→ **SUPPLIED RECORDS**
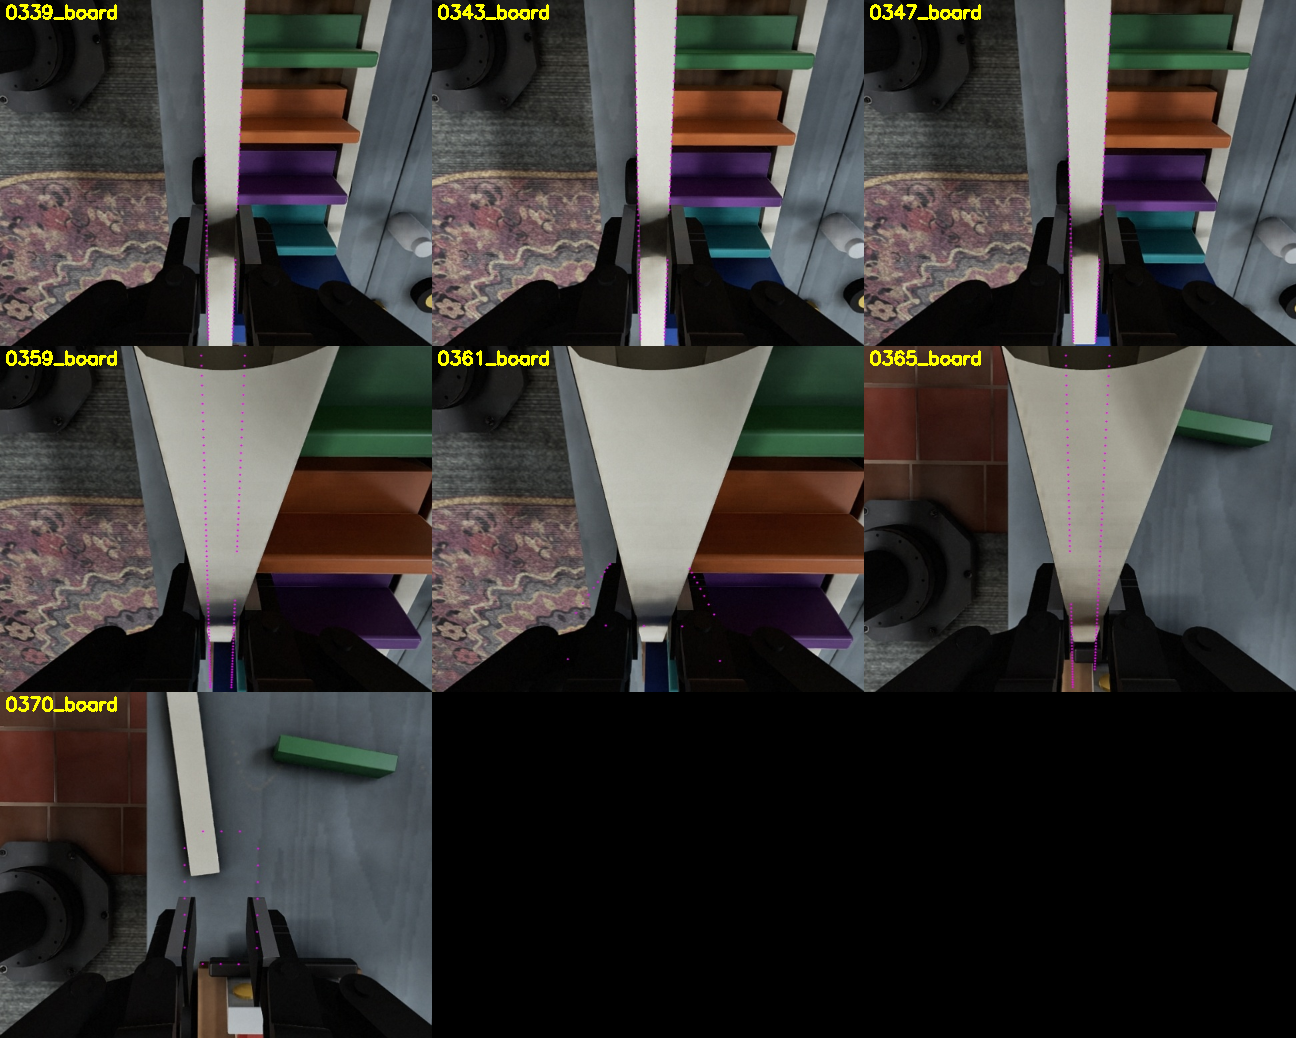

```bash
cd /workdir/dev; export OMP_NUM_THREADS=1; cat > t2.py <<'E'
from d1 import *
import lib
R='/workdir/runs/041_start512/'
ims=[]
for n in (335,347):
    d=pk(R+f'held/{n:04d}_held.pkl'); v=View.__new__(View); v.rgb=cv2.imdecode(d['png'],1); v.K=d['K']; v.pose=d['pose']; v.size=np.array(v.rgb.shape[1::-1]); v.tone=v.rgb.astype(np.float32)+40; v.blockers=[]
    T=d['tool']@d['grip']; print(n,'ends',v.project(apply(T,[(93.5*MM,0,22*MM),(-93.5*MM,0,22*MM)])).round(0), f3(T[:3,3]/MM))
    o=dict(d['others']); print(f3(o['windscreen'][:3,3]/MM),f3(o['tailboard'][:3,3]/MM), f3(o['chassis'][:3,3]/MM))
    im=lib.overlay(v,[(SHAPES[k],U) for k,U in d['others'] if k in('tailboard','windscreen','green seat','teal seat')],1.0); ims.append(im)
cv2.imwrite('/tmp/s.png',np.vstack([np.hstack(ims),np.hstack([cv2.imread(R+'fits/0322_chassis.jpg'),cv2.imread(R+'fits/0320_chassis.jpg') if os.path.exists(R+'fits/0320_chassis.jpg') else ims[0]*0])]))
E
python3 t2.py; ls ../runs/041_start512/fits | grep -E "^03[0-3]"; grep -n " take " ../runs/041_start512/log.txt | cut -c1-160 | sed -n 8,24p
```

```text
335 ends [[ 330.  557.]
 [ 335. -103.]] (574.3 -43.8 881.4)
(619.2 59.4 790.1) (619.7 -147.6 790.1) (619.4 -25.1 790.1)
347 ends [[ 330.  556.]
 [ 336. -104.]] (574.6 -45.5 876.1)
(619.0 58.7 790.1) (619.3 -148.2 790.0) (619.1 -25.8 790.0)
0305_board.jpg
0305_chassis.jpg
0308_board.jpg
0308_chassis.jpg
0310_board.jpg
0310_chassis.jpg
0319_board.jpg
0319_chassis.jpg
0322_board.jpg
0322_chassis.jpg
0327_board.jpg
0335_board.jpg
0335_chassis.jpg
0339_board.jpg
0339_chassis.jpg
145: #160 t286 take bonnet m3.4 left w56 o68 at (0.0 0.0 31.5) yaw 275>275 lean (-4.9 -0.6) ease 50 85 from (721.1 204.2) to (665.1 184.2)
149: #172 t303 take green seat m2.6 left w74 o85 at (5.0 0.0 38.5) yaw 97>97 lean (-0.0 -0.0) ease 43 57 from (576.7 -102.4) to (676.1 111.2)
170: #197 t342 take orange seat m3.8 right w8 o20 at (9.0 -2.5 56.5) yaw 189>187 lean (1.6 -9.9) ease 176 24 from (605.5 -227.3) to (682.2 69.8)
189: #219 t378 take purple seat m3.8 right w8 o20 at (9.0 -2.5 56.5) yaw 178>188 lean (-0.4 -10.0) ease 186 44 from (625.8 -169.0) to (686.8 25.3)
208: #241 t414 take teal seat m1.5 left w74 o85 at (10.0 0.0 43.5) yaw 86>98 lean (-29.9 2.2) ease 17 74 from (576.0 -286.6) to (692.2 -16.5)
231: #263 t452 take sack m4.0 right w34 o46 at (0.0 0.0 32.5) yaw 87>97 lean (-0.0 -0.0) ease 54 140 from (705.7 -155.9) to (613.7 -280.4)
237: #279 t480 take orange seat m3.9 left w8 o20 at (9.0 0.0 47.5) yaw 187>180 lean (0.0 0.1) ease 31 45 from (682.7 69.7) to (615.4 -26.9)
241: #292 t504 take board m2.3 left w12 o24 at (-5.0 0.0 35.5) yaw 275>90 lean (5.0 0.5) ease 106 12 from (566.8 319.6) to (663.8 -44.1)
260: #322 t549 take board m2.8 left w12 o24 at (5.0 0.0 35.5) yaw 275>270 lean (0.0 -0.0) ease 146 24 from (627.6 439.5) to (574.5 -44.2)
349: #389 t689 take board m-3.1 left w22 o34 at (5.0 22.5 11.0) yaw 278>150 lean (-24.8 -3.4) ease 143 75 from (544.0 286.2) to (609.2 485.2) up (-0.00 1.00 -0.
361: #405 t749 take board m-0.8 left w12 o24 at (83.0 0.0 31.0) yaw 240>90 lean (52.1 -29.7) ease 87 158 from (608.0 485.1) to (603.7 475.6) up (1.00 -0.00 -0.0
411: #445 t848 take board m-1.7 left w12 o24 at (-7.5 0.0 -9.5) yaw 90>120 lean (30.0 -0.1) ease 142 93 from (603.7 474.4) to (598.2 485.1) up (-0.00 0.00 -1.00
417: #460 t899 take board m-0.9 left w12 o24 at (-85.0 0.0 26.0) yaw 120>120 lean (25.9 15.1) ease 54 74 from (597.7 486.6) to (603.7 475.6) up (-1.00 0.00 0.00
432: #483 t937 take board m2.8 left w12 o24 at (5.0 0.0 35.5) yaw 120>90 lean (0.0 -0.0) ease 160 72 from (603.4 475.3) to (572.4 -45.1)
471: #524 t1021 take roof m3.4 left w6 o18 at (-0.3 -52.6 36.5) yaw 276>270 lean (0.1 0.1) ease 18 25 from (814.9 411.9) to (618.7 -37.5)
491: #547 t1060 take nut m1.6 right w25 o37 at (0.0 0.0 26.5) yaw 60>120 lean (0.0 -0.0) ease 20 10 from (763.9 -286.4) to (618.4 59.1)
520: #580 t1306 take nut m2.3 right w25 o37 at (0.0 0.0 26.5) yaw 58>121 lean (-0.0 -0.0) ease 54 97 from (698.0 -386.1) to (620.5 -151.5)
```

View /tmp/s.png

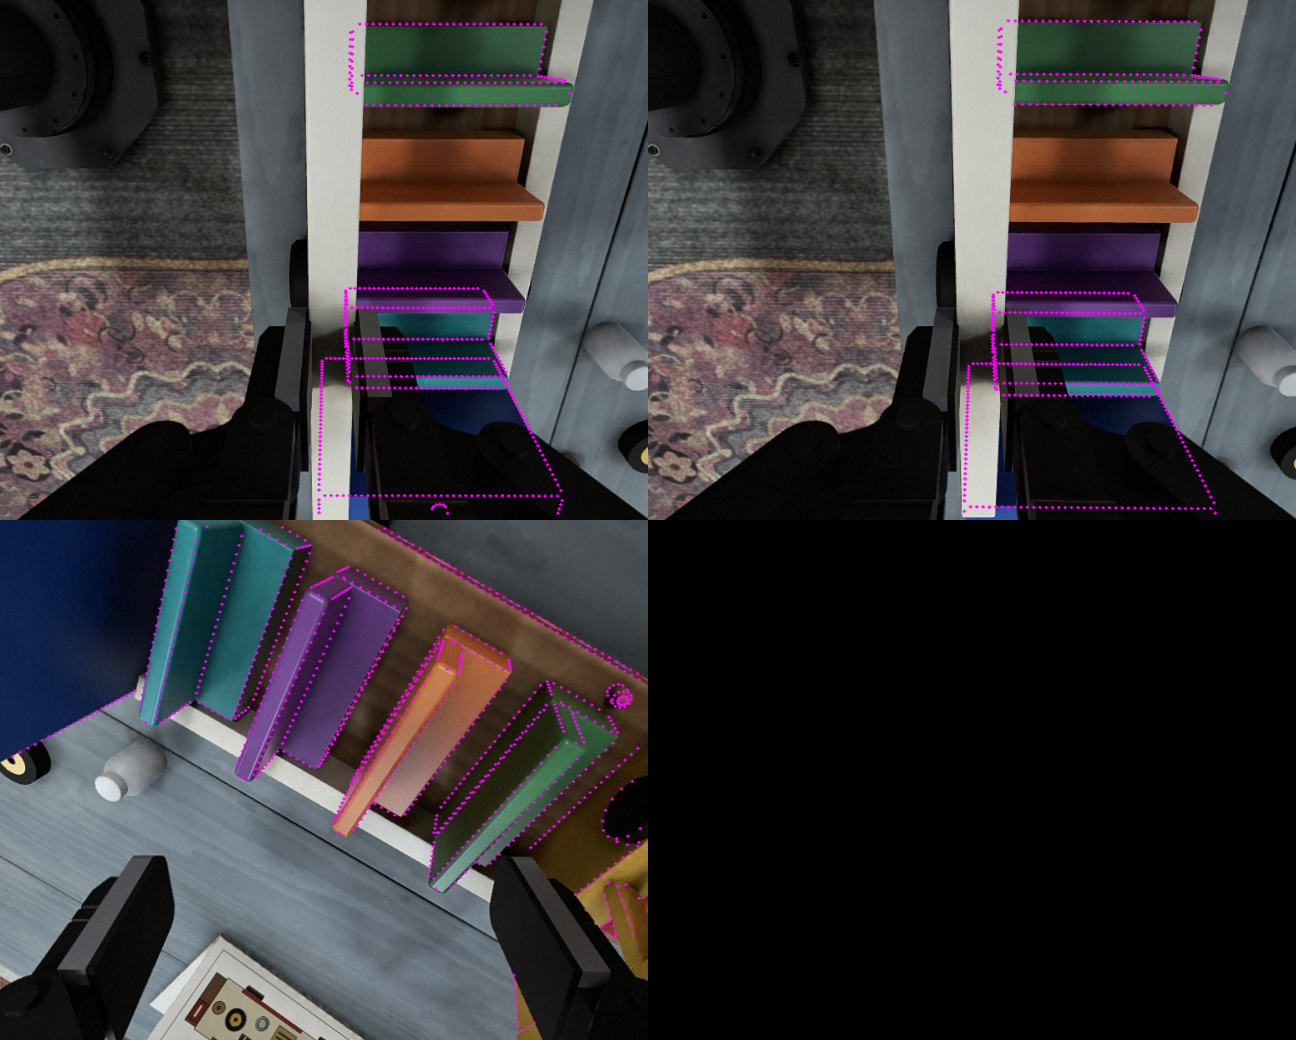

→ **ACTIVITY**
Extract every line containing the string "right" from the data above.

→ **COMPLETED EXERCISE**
170: #197 t342 take orange seat m3.8 right w8 o20 at (9.0 -2.5 56.5) yaw 189>187 lean (1.6 -9.9) ease 176 24 from (605.5 -227.3) to (682.2 69.8)
189: #219 t378 take purple seat m3.8 right w8 o20 at (9.0 -2.5 56.5) yaw 178>188 lean (-0.4 -10.0) ease 186 44 from (625.8 -169.0) to (686.8 25.3)
231: #263 t452 take sack m4.0 right w34 o46 at (0.0 0.0 32.5) yaw 87>97 lean (-0.0 -0.0) ease 54 140 from (705.7 -155.9) to (613.7 -280.4)
491: #547 t1060 take nut m1.6 right w25 o37 at (0.0 0.0 26.5) yaw 60>120 lean (0.0 -0.0) ease 20 10 from (763.9 -286.4) to (618.4 59.1)
520: #580 t1306 take nut m2.3 right w25 o37 at (0.0 0.0 26.5) yaw 58>121 lean (-0.0 -0.0) ease 54 97 from (698.0 -386.1) to (620.5 -151.5)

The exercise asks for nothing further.